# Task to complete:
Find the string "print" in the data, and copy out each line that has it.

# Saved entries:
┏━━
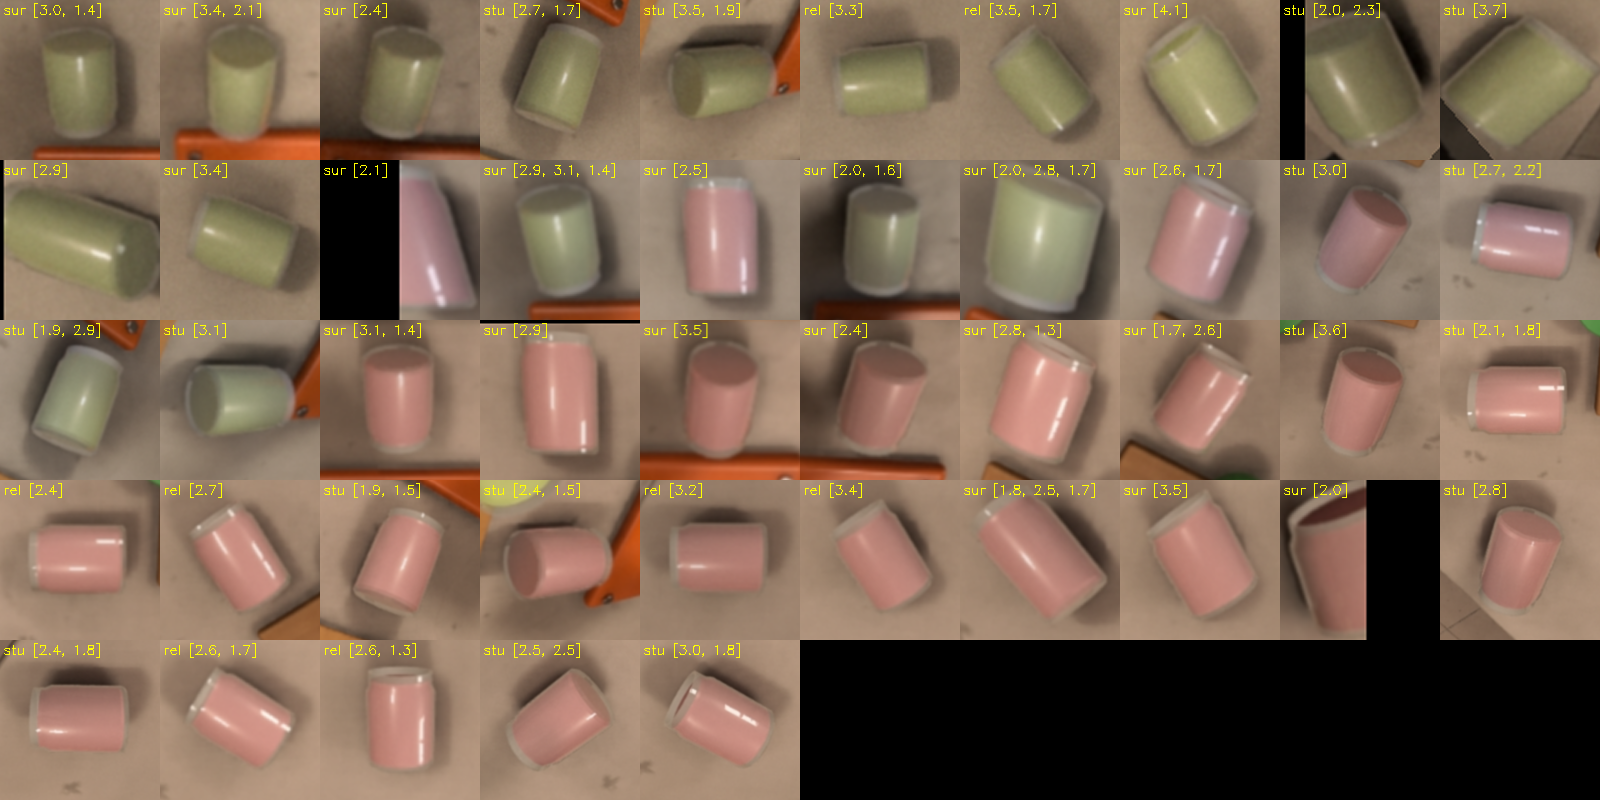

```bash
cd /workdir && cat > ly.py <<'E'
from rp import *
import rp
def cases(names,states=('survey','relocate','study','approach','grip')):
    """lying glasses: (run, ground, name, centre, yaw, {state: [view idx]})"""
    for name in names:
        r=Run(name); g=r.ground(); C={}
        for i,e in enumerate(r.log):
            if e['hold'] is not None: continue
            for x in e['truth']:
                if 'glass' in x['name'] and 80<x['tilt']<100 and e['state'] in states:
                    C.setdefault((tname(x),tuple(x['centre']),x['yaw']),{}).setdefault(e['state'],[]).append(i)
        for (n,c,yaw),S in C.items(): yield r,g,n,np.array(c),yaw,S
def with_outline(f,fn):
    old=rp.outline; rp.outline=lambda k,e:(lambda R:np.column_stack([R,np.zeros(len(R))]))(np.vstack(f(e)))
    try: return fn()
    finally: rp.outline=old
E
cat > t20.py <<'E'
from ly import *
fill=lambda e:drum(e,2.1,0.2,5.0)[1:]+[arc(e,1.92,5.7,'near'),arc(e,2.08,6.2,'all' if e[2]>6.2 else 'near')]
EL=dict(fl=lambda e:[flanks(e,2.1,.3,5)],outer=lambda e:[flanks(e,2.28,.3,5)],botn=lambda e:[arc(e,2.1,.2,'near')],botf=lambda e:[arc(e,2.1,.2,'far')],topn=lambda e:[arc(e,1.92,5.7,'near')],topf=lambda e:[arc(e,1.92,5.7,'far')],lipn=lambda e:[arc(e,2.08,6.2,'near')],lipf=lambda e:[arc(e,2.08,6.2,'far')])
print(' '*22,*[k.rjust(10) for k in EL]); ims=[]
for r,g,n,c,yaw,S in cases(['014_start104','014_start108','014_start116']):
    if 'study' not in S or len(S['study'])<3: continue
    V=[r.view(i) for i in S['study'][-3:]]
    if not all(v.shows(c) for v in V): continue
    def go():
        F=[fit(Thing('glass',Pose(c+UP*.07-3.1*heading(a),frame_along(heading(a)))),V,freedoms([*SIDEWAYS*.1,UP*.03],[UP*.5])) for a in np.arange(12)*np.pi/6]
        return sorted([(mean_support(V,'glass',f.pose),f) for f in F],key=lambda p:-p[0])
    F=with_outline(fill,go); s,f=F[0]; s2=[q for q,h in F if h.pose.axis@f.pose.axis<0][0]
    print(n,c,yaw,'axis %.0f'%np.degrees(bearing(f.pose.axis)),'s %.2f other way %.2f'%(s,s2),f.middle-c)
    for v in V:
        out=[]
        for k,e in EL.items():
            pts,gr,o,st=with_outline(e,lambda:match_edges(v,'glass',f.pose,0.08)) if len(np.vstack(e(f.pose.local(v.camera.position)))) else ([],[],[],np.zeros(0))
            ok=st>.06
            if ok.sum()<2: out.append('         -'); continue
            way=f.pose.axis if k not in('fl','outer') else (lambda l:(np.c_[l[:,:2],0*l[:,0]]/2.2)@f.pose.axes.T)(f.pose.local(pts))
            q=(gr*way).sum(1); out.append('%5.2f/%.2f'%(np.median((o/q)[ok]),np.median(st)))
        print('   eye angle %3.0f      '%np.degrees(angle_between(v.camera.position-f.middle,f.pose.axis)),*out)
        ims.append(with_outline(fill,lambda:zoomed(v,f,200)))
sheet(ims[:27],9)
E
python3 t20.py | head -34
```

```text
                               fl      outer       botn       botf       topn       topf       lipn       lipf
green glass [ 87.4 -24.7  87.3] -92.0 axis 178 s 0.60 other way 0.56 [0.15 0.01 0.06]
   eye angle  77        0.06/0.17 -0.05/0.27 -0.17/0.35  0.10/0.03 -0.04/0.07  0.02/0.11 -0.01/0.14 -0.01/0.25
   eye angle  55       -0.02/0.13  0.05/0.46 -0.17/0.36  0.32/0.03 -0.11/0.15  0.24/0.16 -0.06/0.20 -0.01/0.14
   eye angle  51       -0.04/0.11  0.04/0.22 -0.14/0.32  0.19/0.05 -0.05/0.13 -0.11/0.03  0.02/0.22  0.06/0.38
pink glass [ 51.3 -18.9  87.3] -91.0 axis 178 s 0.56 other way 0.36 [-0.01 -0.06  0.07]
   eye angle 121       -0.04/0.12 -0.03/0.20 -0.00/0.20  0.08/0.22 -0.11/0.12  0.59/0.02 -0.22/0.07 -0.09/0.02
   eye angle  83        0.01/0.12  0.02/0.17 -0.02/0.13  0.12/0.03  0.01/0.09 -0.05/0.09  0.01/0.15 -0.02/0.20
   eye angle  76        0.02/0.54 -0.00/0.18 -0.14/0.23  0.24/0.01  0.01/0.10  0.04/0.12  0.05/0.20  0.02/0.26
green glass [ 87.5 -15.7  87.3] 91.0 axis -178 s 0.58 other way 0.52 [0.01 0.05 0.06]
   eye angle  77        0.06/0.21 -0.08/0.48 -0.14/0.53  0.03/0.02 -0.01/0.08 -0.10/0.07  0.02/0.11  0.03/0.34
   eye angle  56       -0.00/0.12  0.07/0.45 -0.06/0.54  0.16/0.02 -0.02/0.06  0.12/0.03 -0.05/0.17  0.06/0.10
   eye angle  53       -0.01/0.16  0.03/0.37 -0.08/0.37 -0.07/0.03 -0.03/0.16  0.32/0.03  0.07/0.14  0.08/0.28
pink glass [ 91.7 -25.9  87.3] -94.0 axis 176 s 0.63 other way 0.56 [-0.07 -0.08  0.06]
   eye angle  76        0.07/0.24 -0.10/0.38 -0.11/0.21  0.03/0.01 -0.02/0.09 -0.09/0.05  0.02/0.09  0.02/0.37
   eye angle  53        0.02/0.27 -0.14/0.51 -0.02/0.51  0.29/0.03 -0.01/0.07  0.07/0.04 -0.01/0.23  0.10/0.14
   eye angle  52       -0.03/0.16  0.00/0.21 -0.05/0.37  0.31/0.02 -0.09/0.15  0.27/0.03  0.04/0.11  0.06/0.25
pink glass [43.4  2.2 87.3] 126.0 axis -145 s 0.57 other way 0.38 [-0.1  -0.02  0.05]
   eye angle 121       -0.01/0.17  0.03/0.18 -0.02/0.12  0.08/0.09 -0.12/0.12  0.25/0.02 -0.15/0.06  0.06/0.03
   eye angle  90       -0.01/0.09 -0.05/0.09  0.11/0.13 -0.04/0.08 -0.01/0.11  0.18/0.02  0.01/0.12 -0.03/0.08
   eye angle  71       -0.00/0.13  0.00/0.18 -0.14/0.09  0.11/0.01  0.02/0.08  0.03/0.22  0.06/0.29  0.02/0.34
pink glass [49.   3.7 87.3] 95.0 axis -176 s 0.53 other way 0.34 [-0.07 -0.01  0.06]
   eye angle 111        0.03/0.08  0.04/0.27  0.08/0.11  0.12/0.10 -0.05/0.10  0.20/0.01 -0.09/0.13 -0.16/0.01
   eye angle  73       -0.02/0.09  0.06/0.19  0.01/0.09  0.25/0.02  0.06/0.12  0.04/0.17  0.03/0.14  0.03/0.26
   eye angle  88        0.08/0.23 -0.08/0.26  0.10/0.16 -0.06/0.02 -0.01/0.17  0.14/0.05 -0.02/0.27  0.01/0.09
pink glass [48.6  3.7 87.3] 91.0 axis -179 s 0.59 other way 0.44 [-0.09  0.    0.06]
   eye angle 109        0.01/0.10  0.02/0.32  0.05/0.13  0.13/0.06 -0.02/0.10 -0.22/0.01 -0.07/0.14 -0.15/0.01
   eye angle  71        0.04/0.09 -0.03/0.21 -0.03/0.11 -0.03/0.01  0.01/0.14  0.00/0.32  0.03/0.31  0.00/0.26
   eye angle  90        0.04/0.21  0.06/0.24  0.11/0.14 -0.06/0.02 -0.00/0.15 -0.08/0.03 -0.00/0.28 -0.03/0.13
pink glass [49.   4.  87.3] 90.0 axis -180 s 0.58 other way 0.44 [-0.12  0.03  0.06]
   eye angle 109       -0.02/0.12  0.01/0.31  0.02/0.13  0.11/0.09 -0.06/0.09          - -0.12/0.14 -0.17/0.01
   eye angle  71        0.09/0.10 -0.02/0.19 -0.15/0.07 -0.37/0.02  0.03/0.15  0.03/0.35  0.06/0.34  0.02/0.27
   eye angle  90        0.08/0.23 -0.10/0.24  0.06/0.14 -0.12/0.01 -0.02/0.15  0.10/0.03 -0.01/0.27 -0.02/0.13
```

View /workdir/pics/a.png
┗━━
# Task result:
print(' '*22,*[k.rjust(10) for k in EL]); ims=[]
    print(n,c,yaw,'axis %.0f'%np.degrees(bearing(f.pose.axis)),'s %.2f other way %.2f'%(s,s2),f.middle-c)
        print('   eye angle %3.0f      '%np.degrees(angle_between(v.camera.position-f.middle,f.pose.axis)),*out)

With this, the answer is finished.